WARNING
This is a case that falls under the Child, Youth and Family Services Act, 2017, and is subject to subsections 87(8) and 87(9) of this Act. These subsections and subsection 142(3) of the Child, Youth and Family Services Act, 2017, which deal with the consequences of non-compliance, read as follows:
87(8) Prohibition re identifying child — No person shall publish or make public information that has the effect of identifying a child who is a witness at or a participant in a hearing or the subject of a proceeding, or the child’s parent or foster parent or a member of the child’s family.
87 (9) Prohibition re identifying person charged — The court may make an order prohibiting the publication of information that has the effect of identifying a person charged with an offence under this Part.
142(3) Offences re publication — A person who contravenes subsection 87 (8) or 134 (11) (publication of identifying information) or an order prohibiting publication made under clause 87 (7) (c) or subsection 87 (9), and a director, officer or employee of a corporation who authorizes, permits or concurs in such a contravention by the corporation, is guilty of an offence and on conviction is liable to a fine of not more than $10,000 or to imprisonment for a term of not more than three years, or to both. 2017, c. 14, Sched. 1, s. 142 (3).

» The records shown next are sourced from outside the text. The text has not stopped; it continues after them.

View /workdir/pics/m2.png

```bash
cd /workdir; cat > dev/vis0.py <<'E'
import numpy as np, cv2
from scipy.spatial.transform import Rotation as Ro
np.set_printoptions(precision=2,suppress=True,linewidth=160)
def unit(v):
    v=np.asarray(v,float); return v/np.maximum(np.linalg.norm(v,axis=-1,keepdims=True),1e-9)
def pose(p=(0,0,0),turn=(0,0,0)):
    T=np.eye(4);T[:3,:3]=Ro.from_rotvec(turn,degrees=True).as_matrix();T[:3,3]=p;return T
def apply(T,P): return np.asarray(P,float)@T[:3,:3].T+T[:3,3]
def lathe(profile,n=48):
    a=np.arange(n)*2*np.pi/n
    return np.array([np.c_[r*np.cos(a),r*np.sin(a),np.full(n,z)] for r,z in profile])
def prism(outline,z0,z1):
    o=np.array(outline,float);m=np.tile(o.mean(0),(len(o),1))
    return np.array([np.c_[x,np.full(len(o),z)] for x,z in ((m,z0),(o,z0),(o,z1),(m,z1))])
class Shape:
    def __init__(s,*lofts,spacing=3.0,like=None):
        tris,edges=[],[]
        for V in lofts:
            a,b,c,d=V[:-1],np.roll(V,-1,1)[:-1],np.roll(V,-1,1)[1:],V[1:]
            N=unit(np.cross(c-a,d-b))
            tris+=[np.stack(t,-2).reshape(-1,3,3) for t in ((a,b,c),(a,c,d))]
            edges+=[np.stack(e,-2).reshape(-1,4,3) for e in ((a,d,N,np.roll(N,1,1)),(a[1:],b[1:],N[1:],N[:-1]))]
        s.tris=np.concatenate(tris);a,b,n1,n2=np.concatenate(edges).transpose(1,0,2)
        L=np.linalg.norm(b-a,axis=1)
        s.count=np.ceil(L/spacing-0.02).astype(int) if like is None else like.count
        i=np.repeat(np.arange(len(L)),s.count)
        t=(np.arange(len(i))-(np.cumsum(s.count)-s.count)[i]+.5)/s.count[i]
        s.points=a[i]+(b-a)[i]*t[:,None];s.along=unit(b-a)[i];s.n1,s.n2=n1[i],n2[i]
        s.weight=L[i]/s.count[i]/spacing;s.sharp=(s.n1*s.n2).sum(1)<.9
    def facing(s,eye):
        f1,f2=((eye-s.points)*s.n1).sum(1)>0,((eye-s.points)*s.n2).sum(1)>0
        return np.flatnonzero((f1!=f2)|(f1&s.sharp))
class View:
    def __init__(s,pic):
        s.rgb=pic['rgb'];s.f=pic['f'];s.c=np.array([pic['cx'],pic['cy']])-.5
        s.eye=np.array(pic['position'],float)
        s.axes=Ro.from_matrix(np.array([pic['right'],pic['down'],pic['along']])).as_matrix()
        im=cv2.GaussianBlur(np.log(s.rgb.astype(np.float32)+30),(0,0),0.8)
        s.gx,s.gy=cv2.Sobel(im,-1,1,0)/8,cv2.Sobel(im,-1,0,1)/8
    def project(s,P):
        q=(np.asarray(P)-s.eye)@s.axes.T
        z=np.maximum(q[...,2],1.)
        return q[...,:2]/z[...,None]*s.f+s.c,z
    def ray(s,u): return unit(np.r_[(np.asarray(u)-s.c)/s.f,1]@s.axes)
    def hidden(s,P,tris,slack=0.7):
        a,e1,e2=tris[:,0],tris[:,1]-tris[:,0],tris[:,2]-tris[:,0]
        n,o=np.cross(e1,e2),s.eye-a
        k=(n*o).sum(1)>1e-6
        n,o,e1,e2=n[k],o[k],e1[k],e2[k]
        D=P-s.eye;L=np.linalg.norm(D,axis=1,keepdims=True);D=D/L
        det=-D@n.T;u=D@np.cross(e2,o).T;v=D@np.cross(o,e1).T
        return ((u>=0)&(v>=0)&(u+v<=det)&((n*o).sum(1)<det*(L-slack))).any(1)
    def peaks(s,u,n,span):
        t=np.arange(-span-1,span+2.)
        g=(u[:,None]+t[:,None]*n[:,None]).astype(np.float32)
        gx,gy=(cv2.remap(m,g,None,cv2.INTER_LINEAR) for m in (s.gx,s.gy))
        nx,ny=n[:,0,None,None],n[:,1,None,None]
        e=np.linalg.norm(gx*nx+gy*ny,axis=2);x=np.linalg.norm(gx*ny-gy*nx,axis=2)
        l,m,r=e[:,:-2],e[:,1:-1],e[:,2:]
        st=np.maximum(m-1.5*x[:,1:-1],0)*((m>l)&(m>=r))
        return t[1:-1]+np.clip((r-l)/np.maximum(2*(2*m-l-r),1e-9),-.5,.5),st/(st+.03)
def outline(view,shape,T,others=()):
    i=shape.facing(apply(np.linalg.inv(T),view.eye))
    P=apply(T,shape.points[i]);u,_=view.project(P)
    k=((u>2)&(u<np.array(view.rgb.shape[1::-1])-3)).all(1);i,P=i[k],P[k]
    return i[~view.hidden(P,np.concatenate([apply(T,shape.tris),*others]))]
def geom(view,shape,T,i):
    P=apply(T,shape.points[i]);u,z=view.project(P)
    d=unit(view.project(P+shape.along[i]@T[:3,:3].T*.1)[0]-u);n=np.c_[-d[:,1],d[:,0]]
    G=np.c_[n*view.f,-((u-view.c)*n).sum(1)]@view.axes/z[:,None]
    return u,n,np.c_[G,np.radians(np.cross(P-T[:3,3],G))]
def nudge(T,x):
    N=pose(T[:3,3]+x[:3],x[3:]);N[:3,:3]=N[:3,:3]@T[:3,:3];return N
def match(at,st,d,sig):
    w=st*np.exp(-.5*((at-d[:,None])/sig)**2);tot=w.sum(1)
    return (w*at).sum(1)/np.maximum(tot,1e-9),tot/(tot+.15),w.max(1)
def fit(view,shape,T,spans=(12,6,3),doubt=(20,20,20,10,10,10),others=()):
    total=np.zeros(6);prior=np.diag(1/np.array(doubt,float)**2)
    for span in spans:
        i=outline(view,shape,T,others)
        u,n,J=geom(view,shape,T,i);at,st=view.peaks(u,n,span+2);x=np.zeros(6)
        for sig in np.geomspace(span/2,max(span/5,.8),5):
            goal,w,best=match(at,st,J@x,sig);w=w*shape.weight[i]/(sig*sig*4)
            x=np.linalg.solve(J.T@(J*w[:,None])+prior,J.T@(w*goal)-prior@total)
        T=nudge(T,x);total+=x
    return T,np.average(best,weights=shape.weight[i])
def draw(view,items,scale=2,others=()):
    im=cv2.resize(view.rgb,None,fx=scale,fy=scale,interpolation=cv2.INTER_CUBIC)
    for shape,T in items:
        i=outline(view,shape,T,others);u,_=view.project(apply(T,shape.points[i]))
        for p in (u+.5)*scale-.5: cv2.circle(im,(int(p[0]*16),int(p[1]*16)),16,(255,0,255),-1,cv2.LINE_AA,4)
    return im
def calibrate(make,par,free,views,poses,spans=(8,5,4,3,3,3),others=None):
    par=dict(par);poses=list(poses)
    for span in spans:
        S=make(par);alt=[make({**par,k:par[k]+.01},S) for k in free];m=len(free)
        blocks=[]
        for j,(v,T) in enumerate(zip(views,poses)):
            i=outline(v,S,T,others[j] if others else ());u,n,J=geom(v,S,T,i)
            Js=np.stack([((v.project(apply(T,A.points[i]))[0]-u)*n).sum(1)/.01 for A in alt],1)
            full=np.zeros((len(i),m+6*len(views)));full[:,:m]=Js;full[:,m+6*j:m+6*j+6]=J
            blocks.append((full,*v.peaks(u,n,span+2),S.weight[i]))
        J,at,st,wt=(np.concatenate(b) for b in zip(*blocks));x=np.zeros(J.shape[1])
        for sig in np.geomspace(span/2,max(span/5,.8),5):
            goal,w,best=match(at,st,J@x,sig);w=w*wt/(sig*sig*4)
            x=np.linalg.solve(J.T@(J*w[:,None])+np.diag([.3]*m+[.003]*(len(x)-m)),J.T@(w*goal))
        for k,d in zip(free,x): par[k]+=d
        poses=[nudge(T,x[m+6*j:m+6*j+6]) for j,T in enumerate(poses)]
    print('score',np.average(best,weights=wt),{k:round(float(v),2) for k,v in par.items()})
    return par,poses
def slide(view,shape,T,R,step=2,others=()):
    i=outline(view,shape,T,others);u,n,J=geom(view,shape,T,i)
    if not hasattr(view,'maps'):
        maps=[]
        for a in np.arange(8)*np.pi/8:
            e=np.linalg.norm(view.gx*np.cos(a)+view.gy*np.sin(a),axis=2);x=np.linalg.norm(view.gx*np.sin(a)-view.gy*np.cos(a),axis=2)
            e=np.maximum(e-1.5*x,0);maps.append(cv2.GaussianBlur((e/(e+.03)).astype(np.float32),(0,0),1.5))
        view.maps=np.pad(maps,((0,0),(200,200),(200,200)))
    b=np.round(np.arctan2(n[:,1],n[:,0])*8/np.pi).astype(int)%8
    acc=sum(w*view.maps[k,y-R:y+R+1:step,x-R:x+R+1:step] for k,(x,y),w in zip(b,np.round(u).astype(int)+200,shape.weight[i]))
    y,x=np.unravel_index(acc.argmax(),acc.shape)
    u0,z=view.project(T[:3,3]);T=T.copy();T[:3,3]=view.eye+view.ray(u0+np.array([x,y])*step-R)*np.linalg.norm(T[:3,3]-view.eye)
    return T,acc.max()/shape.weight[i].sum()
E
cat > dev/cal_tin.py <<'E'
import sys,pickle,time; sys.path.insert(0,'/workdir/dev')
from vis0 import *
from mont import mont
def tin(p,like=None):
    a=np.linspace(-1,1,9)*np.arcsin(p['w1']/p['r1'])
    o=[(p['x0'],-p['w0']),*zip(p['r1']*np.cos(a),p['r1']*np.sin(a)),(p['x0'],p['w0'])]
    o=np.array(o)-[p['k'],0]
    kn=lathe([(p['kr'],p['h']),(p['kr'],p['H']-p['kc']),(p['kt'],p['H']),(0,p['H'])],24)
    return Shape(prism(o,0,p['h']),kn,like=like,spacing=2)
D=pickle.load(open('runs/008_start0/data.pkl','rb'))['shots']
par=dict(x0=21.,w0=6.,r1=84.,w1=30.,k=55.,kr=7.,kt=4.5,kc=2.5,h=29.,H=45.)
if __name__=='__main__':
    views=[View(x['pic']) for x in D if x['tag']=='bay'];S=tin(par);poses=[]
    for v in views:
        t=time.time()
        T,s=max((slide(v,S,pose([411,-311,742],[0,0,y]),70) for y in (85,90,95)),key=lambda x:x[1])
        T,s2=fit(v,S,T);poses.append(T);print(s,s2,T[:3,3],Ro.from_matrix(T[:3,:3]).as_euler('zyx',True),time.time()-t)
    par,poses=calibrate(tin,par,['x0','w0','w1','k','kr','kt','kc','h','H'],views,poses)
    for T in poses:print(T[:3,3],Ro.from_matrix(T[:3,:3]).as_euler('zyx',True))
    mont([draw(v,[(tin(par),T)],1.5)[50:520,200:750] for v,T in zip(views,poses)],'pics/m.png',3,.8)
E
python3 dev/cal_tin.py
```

The Reasons for Judgment below has been translated from the original version released in French on January 10, 2024, in the case of any discrepancies the original version will prevail.
Court File and Parties
COURT FILE NUMBER.: FC-22-CP24-3 and FC-22-CP78-1 DATE: 2024/01/16 SUPERIOR COURT OF JUSTICE OF ONTARIO CONCERNING CHILD, YOUTH AND FAMILY SERVICES ACT, 2017, SO 2017, c 14. AND CONCERNING L.B.
BETWEEN:
THE CHILDREN’S AID SOCIETY OF OTTAWA Applicant – and – L.M-L.B. P.B. Respondents
Counsel: Danielle Marchant, for the Applicant Self-represented, for the Respondents
HEARD ON: January 10, 2024
Reasons for Judgment
AUDET J.
[1] This motion was brought by the mother of the youth seeking an order for the transfer of this matter before the Québec City Court or, alternatively, before the Milton Court in Ontario.
[2] The Children’s Aid Society of Ottawa, ("the Society"), the youth, and the father oppose this request.
[3] The parents, who are separated, have four children together. The proceedings before the court concern only one of those children, namely, L.B. who is now 15 years old. L.B. has extremely complex needs. Her diagnoses are: Oppositional Defiance Disorder, Reactive Attachment Disorder, and parent-child relationship problems with the mother. L.B. also has Celiac Disease and Type 1 Diabetes which require daily insulin.
[4] The very complex needs of L.B. were summarized as follows by Justice Roger during the hearing of the last motion for secure treatment, which was heard in May 2023 (The Children’s Society of Ottawa v. LMB, 2023 ONSC 3304):
“ This is an extremely serious case. It involves a 14-year-old who has been described as intelligent, but with many serious issues. The Child’s condition and management have been described as complex. She has spent most of her time, since August 2020, in some form of psychiatric institutional settings. During the last year, she has been involved in many incidents of self-harm. These include intentional mismanagement of her diabetic condition; eating batteries, glass, and nails; cutting herself; and serious incidents of head banging. Some of these put her life at risk and required urgent medical interventions, including surgical interventions to remove what she ingested. In some instances, serious incidents happened despite the Child being hospitalized and under observation by nursing staff. ”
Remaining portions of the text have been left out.